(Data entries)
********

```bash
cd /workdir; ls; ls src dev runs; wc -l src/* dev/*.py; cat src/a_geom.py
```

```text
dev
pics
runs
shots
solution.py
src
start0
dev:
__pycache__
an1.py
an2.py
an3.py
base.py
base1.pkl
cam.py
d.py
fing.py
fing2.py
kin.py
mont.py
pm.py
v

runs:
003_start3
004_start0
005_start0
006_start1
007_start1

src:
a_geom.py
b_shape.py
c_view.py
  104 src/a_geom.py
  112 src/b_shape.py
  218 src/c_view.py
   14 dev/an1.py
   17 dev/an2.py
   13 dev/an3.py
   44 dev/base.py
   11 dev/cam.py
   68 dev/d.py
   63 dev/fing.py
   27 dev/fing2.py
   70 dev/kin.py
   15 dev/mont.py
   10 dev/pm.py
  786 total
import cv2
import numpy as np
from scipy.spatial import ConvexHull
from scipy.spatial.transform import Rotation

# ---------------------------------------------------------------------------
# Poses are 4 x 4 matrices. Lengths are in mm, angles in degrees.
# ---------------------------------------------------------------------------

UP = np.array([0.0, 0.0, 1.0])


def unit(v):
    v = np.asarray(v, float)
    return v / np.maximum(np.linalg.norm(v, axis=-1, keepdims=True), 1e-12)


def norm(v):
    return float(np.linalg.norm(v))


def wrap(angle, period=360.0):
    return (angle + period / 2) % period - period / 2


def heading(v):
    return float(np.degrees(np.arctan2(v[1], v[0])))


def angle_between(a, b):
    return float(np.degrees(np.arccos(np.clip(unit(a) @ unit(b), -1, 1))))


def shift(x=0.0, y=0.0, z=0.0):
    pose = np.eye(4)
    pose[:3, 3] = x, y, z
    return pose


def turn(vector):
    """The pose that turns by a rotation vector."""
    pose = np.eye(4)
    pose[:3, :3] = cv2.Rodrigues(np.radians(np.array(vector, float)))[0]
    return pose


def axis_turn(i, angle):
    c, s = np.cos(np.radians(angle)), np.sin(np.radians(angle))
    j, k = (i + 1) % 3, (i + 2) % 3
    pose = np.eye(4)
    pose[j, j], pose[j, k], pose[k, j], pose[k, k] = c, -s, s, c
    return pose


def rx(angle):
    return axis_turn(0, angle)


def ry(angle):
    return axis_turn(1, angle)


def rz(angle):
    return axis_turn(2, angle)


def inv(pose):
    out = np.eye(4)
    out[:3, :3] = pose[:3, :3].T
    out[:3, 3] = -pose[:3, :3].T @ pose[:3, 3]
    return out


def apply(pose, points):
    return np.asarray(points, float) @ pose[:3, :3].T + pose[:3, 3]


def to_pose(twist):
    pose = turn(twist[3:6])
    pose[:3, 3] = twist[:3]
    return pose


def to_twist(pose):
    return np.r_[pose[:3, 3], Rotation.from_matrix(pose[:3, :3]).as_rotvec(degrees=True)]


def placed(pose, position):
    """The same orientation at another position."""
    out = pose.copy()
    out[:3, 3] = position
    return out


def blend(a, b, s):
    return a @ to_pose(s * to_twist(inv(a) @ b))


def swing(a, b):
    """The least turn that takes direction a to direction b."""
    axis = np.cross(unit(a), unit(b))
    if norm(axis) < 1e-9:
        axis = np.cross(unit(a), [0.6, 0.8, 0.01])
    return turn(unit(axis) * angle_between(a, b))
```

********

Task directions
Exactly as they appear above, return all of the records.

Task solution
```bash
cd /workdir; ls; ls src dev runs; wc -l src/* dev/*.py; cat src/a_geom.py
```

```text
dev
pics
runs
shots
solution.py
src
start0
dev:
__pycache__
an1.py
an2.py
an3.py
base.py
base1.pkl
cam.py
d.py
fing.py
fing2.py
kin.py
mont.py
pm.py
v

runs:
003_start3
004_start0
005_start0
006_start1
007_start1

src:
a_geom.py
b_shape.py
c_view.py
  104 src/a_geom.py
  112 src/b_shape.py
  218 src/c_view.py
   14 dev/an1.py
   17 dev/an2.py
   13 dev/an3.py
   44 dev/base.py
   11 dev/cam.py
   68 dev/d.py
   63 dev/fing.py
   27 dev/fing2.py
   70 dev/kin.py
   15 dev/mont.py
   10 dev/pm.py
  786 total
import cv2
import numpy as np
from scipy.spatial import ConvexHull
from scipy.spatial.transform import Rotation

# ---------------------------------------------------------------------------
# Poses are 4 x 4 matrices. Lengths are in mm, angles in degrees.
# ---------------------------------------------------------------------------

UP = np.array([0.0, 0.0, 1.0])


def unit(v):
    v = np.asarray(v, float)
    return v / np.maximum(np.linalg.norm(v, axis=-1, keepdims=True), 1e-12)


def norm(v):
    return float(np.linalg.norm(v))


def wrap(angle, period=360.0):
    return (angle + period / 2) % period - period / 2


def heading(v):
    return float(np.degrees(np.arctan2(v[1], v[0])))


def angle_between(a, b):
    return float(np.degrees(np.arccos(np.clip(unit(a) @ unit(b), -1, 1))))


def shift(x=0.0, y=0.0, z=0.0):
    pose = np.eye(4)
    pose[:3, 3] = x, y, z
    return pose


def turn(vector):
    """The pose that turns by a rotation vector."""
    pose = np.eye(4)
    pose[:3, :3] = cv2.Rodrigues(np.radians(np.array(vector, float)))[0]
    return pose


def axis_turn(i, angle):
    c, s = np.cos(np.radians(angle)), np.sin(np.radians(angle))
    j, k = (i + 1) % 3, (i + 2) % 3
    pose = np.eye(4)
    pose[j, j], pose[j, k], pose[k, j], pose[k, k] = c, -s, s, c
    return pose


def rx(angle):
    return axis_turn(0, angle)


def ry(angle):
    return axis_turn(1, angle)


def rz(angle):
    return axis_turn(2, angle)


def inv(pose):
    out = np.eye(4)
    out[:3, :3] = pose[:3, :3].T
    out[:3, 3] = -pose[:3, :3].T @ pose[:3, 3]
    return out


def apply(pose, points):
    return np.asarray(points, float) @ pose[:3, :3].T + pose[:3, 3]


def to_pose(twist):
    pose = turn(twist[3:6])
    pose[:3, 3] = twist[:3]
    return pose


def to_twist(pose):
    return np.r_[pose[:3, 3], Rotation.from_matrix(pose[:3, :3]).as_rotvec(degrees=True)]


def placed(pose, position):
    """The same orientation at another position."""
    out = pose.copy()
    out[:3, 3] = position
    return out


def blend(a, b, s):
    return a @ to_pose(s * to_twist(inv(a) @ b))


def swing(a, b):
    """The least turn that takes direction a to direction b."""
    axis = np.cross(unit(a), unit(b))
    if norm(axis) < 1e-9:
        axis = np.cross(unit(a), [0.6, 0.8, 0.01])
    return turn(unit(axis) * angle_between(a, b))
```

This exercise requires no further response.